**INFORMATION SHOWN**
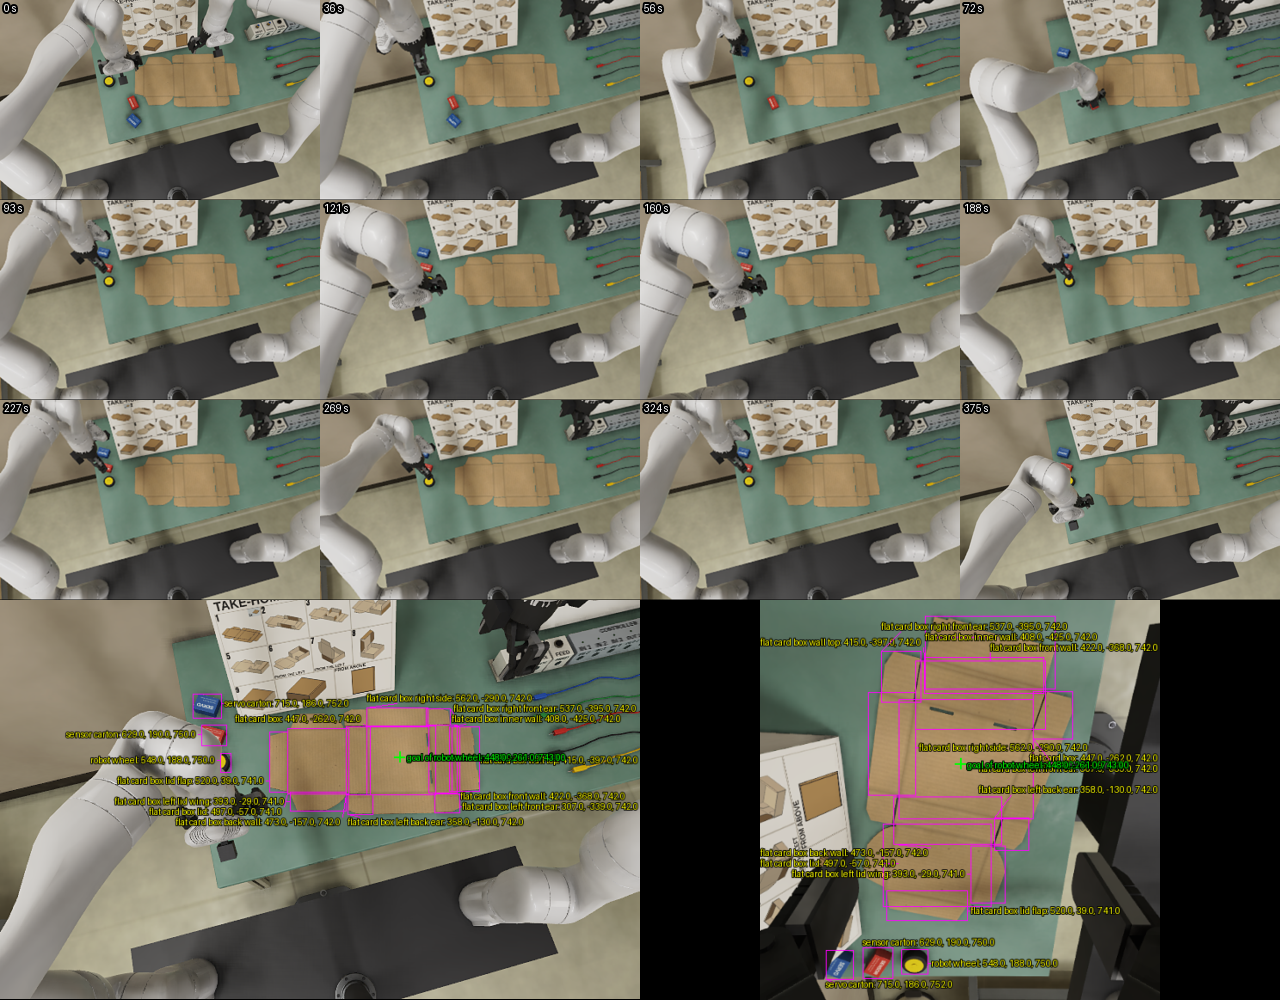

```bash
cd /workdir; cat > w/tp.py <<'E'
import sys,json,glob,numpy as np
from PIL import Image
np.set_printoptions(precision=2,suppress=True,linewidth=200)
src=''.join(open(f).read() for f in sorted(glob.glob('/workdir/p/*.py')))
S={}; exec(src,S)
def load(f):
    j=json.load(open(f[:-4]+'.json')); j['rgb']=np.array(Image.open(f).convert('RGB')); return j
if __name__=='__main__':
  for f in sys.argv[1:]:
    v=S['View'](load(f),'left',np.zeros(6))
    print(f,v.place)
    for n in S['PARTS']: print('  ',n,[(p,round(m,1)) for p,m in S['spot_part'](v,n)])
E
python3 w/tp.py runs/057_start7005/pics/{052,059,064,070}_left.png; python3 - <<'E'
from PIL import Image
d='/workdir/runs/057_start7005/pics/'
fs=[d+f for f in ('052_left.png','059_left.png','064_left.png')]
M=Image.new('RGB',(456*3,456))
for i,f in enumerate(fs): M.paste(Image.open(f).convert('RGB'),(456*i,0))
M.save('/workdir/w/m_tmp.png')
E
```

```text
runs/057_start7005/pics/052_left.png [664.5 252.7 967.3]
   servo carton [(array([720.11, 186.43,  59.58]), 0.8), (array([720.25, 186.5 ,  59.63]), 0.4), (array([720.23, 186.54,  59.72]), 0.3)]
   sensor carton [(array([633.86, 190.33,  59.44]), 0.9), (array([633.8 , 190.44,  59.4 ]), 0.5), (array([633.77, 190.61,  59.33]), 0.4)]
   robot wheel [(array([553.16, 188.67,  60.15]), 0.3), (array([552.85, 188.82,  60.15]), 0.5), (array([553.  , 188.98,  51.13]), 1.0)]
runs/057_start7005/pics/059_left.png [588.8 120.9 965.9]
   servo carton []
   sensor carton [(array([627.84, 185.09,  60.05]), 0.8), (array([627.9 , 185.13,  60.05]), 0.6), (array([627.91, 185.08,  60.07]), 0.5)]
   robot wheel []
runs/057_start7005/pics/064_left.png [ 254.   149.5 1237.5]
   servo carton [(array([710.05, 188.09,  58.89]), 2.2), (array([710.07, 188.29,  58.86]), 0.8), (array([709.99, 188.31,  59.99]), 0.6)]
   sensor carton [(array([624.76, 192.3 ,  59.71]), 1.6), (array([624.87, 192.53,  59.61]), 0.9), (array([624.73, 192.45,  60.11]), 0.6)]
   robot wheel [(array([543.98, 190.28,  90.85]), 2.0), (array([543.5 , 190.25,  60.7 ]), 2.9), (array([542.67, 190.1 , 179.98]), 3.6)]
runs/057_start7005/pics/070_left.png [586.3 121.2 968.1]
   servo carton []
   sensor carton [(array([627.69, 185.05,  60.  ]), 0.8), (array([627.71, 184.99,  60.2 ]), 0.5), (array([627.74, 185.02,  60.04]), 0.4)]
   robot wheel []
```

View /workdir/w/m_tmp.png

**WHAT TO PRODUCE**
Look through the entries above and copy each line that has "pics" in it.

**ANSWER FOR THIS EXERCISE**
python3 w/tp.py runs/057_start7005/pics/{052,059,064,070}_left.png; python3 - <<'E'
d='/workdir/runs/057_start7005/pics/'
runs/057_start7005/pics/052_left.png [664.5 252.7 967.3]
runs/057_start7005/pics/059_left.png [588.8 120.9 965.9]
runs/057_start7005/pics/064_left.png [ 254.   149.5 1237.5]
runs/057_start7005/pics/070_left.png [586.3 121.2 968.1]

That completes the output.